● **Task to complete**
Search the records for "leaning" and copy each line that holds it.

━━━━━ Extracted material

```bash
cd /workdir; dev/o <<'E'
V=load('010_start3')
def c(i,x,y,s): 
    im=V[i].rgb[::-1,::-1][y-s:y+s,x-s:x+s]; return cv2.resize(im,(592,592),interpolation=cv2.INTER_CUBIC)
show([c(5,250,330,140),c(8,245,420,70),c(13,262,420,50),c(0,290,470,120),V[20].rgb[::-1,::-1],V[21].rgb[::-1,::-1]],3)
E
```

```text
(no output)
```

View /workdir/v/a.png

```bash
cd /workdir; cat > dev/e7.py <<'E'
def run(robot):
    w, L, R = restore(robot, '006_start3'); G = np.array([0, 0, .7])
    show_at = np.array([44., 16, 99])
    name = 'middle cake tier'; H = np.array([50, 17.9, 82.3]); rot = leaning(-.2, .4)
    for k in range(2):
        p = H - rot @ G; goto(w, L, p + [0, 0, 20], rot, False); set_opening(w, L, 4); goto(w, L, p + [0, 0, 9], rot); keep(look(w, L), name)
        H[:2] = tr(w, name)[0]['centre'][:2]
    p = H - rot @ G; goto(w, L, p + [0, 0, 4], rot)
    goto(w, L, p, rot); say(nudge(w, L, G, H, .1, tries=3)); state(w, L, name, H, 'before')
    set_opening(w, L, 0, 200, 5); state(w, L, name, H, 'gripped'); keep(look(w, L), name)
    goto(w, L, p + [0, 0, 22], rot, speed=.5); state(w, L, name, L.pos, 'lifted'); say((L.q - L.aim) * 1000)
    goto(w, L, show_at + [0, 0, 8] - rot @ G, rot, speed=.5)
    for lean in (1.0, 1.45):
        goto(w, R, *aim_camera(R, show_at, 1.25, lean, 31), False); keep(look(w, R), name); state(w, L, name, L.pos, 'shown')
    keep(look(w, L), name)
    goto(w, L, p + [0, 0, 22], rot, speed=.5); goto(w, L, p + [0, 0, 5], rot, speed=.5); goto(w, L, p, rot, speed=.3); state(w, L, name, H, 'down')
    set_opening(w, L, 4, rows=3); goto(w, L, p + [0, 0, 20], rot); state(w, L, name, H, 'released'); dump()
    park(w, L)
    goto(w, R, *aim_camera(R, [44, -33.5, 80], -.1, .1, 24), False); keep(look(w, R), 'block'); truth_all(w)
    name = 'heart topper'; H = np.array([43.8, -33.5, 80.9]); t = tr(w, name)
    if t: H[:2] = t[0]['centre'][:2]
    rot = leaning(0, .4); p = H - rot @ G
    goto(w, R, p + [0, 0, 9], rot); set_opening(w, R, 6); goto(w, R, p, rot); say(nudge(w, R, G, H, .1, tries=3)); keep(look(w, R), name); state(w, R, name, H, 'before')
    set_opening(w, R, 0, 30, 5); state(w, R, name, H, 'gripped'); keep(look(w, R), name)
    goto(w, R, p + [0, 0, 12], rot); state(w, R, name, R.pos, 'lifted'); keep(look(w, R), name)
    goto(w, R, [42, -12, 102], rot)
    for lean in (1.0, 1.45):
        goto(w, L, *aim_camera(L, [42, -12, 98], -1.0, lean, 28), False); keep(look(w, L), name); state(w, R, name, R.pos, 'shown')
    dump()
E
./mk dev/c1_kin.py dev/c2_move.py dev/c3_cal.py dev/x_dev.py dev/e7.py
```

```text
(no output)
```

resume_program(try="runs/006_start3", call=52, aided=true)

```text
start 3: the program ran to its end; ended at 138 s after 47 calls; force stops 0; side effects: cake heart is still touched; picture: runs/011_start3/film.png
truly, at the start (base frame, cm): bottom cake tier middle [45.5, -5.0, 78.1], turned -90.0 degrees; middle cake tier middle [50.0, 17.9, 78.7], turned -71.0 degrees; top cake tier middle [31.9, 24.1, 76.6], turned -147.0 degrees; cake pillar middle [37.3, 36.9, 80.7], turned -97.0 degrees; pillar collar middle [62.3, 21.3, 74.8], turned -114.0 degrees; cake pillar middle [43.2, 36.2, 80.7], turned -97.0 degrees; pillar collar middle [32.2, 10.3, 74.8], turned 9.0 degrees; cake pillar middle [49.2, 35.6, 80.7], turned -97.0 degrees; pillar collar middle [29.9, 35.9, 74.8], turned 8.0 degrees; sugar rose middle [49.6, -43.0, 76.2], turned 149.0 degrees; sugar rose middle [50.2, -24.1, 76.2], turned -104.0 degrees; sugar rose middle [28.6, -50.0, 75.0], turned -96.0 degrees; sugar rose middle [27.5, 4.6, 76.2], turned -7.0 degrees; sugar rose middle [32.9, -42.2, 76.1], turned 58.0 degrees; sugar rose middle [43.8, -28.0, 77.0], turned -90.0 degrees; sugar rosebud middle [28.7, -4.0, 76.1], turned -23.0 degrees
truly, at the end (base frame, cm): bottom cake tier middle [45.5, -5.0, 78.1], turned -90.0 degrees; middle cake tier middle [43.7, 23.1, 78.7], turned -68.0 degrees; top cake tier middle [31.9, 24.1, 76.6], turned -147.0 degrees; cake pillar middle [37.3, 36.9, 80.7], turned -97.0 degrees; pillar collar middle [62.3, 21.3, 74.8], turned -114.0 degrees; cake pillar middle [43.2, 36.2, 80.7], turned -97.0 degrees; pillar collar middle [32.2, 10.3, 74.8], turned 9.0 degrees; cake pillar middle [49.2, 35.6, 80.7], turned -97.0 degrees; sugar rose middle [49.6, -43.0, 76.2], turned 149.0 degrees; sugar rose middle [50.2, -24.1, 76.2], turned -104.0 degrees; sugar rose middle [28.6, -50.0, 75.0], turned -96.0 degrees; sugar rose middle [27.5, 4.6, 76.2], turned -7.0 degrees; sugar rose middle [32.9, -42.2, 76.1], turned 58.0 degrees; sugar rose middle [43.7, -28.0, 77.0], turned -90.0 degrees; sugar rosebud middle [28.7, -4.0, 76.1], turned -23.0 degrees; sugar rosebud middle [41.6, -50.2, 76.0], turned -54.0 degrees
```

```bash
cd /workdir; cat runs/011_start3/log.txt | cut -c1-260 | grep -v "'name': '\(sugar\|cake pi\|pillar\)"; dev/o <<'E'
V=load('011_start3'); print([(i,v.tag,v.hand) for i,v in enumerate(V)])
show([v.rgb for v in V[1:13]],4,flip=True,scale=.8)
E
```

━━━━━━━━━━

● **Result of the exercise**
    name = 'middle cake tier'; H = np.array([50, 17.9, 82.3]); rot = leaning(-.2, .4)
    rot = leaning(0, .4); p = H - rot @ G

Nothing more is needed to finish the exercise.